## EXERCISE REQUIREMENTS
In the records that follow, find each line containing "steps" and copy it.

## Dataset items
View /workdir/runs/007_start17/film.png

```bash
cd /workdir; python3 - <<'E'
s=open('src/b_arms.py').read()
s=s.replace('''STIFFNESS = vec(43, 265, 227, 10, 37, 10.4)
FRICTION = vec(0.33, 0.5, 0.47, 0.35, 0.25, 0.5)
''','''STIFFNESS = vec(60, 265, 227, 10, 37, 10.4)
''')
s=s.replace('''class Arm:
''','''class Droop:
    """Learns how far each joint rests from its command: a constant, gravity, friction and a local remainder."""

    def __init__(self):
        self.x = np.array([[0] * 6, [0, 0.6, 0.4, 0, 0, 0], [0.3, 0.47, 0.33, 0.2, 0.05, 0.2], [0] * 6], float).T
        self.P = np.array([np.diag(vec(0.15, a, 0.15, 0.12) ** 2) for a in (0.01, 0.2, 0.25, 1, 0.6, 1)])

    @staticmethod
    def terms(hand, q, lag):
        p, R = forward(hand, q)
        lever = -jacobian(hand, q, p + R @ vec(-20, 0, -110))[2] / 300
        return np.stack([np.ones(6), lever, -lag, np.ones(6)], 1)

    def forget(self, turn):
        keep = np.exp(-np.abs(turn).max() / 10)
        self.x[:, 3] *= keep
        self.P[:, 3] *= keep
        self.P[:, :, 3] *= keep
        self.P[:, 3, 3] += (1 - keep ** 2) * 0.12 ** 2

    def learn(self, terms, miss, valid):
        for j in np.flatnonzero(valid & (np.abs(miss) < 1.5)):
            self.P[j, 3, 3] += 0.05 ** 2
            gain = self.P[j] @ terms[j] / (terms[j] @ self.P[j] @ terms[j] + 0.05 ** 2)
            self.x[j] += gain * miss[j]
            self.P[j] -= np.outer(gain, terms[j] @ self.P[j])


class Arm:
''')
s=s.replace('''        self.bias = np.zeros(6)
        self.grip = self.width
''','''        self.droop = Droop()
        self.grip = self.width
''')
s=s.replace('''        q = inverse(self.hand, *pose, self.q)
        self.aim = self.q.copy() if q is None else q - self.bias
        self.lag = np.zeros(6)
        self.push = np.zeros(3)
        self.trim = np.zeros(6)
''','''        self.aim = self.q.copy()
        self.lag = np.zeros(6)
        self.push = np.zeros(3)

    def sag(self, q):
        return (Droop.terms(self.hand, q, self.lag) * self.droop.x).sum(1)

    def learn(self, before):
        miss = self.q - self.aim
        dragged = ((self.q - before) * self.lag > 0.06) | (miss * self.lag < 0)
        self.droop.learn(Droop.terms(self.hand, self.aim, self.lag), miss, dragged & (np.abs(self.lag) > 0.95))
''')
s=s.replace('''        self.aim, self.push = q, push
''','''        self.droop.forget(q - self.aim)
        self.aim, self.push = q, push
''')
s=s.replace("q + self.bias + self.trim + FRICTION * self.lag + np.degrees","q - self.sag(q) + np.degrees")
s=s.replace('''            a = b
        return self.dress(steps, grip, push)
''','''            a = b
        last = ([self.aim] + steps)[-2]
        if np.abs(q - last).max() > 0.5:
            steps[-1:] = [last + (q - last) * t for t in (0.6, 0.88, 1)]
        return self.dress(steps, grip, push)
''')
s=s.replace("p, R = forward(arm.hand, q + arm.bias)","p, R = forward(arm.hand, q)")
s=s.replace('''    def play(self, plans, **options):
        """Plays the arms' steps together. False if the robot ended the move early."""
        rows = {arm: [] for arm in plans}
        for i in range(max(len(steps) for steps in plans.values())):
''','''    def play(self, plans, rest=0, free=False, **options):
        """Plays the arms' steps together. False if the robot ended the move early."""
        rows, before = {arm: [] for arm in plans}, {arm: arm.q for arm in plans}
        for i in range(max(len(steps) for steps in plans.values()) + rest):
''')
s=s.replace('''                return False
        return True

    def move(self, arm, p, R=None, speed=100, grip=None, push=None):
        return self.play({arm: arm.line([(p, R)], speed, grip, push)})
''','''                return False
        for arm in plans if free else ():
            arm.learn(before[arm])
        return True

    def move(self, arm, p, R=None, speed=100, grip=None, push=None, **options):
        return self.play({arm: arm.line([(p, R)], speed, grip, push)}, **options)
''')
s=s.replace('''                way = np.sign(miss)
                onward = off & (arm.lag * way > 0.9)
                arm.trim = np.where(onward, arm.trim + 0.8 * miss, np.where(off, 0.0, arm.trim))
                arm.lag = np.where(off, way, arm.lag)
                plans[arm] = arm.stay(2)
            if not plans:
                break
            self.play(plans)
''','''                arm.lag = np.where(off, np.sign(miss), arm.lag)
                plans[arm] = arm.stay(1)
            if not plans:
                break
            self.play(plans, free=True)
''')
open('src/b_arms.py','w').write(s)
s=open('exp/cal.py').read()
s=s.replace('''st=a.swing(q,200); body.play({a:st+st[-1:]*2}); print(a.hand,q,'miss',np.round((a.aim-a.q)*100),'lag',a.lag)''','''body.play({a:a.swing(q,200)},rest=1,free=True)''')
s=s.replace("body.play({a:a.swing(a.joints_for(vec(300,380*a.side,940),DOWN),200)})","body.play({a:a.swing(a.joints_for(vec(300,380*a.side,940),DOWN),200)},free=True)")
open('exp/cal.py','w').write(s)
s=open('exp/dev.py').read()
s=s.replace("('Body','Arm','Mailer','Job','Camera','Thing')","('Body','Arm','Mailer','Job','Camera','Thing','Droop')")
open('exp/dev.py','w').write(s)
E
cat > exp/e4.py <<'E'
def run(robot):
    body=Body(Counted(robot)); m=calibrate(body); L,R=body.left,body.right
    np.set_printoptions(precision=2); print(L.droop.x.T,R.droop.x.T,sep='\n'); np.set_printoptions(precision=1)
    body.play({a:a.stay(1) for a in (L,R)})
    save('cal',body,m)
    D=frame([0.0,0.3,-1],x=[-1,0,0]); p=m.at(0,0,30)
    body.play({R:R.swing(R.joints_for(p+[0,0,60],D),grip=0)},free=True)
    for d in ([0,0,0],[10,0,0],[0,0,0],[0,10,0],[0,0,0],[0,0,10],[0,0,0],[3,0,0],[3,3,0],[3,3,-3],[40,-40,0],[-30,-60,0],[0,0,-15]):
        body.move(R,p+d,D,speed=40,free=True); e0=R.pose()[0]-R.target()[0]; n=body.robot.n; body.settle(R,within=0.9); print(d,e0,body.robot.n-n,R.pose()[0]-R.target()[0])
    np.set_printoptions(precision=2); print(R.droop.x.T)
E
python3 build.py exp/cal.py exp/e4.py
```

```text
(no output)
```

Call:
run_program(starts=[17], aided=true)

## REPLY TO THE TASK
        return self.dress(steps, grip, push)
        last = ([self.aim] + steps)[-2]
            steps[-1:] = [last + (q - last) * t for t in (0.6, 0.88, 1)]
        return self.dress(steps, grip, push)
        """Plays the arms' steps together. False if the robot ended the move early."""
        for i in range(max(len(steps) for steps in plans.values())):
        """Plays the arms' steps together. False if the robot ended the move early."""
        for i in range(max(len(steps) for steps in plans.values()) + rest):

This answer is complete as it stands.